Ruth Gledhill, religion correspondent for the Times, has discovered that Richard Dawkins is actually a liberal Anglican (see her blog post for more).
Meanwhile, Andrew Rilstone has been writing his Sceptic’s Guide to Richard Dawkins, a lengthy series of articles which, among other things, re-iterates other reviewers’ arguments that Dawkins is not addressing the sort of God that Christians actually believe in (by the way, The Valve and respectable astrophysicist Sean Caroll both have good responses to Eagleton’s review).
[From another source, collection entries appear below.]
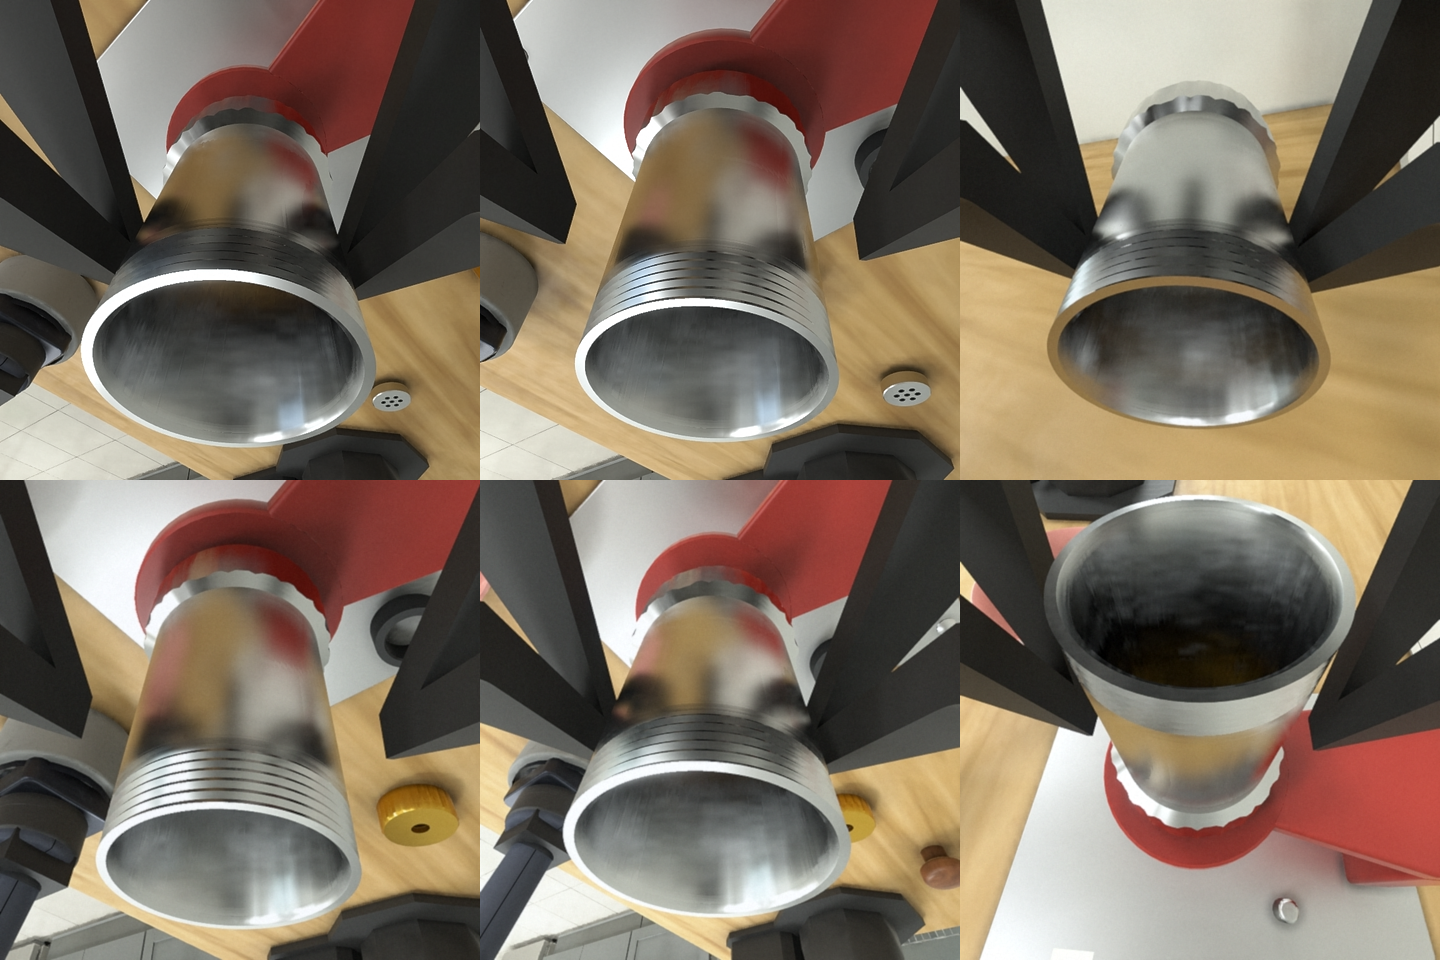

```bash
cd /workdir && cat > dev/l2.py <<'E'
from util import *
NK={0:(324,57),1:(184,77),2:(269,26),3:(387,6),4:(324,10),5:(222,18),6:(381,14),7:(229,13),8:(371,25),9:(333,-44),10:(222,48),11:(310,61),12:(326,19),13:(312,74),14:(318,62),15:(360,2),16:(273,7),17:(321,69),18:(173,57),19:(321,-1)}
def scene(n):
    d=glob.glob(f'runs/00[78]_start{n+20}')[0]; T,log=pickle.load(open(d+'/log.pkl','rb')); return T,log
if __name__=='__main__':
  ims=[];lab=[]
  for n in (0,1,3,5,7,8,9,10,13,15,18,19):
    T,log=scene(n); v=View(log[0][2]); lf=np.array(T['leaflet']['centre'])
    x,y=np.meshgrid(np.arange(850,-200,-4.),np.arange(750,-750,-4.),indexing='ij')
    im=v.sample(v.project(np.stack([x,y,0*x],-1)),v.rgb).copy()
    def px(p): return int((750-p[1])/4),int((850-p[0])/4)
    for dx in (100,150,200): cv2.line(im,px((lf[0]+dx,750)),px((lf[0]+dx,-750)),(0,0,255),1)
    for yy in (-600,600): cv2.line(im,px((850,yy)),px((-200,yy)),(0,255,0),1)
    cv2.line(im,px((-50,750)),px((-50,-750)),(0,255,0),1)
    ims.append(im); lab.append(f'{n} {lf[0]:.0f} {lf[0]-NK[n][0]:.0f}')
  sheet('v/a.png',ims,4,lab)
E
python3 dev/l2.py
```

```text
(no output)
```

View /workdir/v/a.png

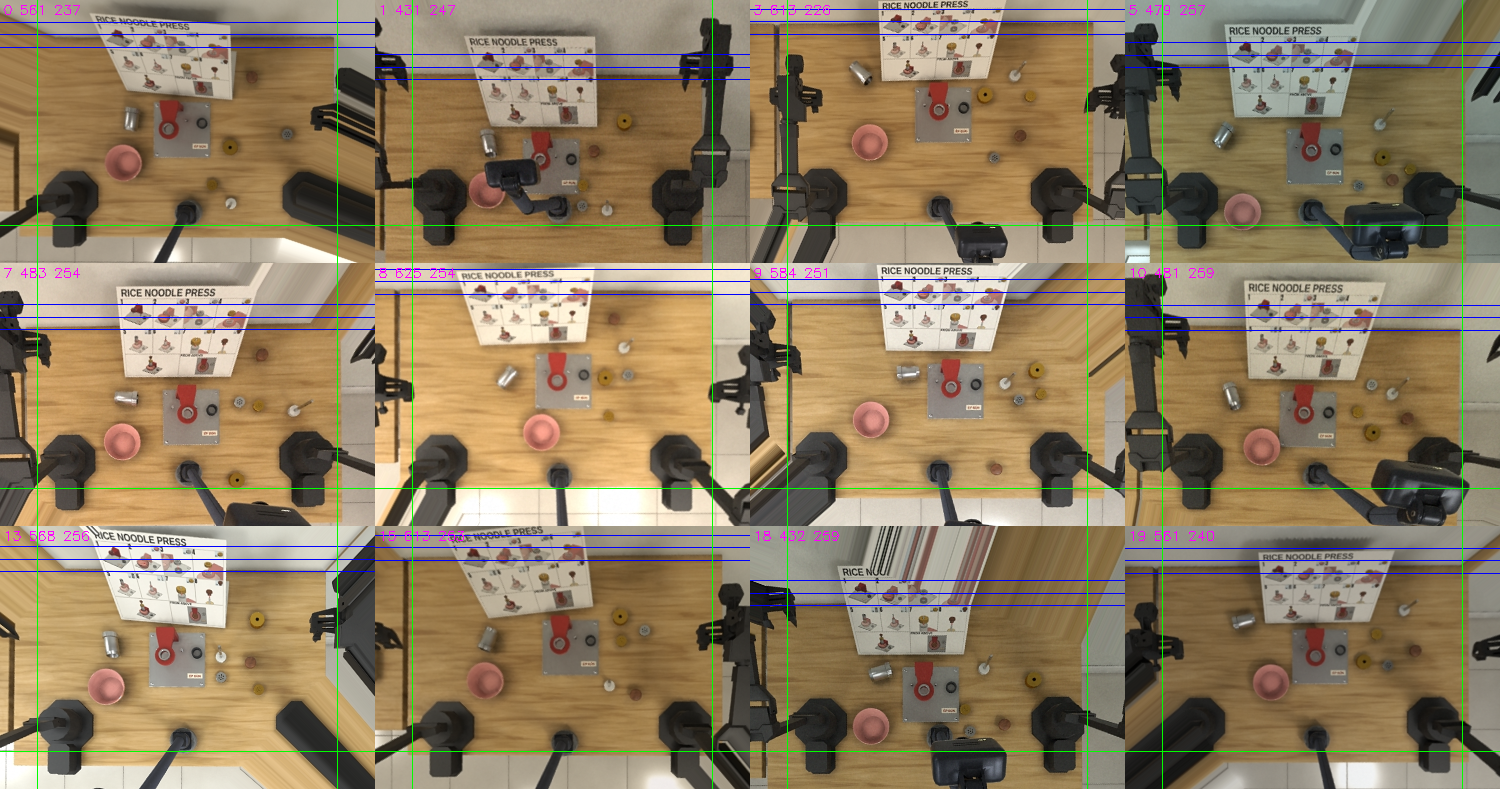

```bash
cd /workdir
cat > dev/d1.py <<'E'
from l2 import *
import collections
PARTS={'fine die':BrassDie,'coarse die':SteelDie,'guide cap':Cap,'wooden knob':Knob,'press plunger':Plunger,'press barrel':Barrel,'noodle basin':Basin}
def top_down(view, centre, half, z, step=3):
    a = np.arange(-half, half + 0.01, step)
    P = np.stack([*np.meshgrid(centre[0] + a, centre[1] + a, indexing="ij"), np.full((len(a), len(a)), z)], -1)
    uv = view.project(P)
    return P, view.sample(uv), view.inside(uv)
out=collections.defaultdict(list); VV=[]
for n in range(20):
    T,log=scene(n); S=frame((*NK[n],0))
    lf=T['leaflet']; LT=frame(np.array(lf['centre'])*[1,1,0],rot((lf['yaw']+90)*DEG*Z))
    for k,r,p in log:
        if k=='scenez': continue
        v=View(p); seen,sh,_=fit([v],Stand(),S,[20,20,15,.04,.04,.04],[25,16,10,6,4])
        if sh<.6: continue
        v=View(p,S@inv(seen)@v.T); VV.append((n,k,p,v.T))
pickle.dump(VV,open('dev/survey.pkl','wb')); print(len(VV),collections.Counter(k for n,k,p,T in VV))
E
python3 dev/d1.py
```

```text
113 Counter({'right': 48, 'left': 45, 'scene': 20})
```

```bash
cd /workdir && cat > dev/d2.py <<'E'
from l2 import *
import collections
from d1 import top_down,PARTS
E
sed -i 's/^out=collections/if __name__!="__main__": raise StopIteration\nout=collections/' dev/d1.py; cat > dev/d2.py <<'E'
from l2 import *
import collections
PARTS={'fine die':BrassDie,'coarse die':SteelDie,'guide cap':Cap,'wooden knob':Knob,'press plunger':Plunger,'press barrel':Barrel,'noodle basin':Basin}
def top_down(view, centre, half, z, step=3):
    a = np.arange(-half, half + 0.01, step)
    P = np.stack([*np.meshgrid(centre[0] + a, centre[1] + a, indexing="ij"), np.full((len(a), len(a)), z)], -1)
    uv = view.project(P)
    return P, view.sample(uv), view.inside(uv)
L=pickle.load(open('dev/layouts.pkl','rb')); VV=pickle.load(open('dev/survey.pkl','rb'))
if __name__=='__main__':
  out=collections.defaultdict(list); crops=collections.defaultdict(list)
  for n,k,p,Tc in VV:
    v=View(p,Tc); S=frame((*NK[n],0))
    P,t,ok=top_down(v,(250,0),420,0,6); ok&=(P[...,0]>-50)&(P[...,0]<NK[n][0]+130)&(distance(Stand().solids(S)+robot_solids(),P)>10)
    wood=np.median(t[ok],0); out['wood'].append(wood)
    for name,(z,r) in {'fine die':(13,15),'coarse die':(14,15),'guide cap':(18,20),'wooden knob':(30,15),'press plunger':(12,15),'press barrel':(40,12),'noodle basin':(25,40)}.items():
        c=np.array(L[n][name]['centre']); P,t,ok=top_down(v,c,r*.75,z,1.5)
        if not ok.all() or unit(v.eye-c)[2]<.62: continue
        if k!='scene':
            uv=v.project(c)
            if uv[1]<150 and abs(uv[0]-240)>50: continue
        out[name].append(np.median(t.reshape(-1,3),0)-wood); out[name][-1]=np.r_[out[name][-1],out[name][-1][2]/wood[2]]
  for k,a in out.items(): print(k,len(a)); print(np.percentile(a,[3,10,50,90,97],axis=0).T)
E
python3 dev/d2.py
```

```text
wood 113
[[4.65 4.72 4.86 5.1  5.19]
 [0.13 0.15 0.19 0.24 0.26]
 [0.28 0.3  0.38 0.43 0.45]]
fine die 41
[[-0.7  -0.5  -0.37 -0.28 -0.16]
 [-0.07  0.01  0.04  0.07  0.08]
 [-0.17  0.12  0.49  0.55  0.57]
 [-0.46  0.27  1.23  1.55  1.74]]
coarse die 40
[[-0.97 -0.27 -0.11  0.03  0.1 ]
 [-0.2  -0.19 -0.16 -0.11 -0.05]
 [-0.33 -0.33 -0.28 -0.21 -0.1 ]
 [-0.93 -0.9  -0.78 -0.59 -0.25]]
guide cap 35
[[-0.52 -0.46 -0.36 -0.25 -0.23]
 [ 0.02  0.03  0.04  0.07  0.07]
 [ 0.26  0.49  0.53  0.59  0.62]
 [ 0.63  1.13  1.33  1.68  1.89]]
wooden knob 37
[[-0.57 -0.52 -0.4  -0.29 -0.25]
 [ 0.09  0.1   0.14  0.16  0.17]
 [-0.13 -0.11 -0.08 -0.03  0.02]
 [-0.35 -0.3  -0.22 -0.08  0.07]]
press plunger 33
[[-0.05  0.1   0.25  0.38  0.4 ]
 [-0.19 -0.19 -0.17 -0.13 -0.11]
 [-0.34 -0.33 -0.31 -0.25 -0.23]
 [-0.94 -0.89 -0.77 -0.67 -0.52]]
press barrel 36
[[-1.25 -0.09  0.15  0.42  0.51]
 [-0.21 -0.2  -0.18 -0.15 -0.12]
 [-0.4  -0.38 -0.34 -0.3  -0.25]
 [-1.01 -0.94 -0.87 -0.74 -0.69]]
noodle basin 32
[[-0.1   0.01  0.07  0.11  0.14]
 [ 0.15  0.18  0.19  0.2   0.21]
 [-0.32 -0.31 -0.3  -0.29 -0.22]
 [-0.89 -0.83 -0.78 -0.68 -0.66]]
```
I think that this argument is one of Rilstone’s weaker ones (he’s on much stronger ground pointing out Dawkins’s gaffes when talking about the details of religion). Dawkins responds to critics who say he only speaks about unsophisticated verisons of Christianity by saying that understated religion is numerically negligible. I agree, but my perception may be influenced by the circles I moved in when I was a Christian. As an evangelical, I believed in a personal, supernatural (in the sense of “beyond or outside nature”) God who created the universe (using evolution as a tool, admittedly, as I’d not entirely taken leave of my senses). That’s just the sort of God that Dawkins has in his sights. While there are lots of Christians who aren’t evangelicals, my perception was and is that most of them believe similar sorts of things. Yet Rilstone says he and many Christians believe something else, something more subtle.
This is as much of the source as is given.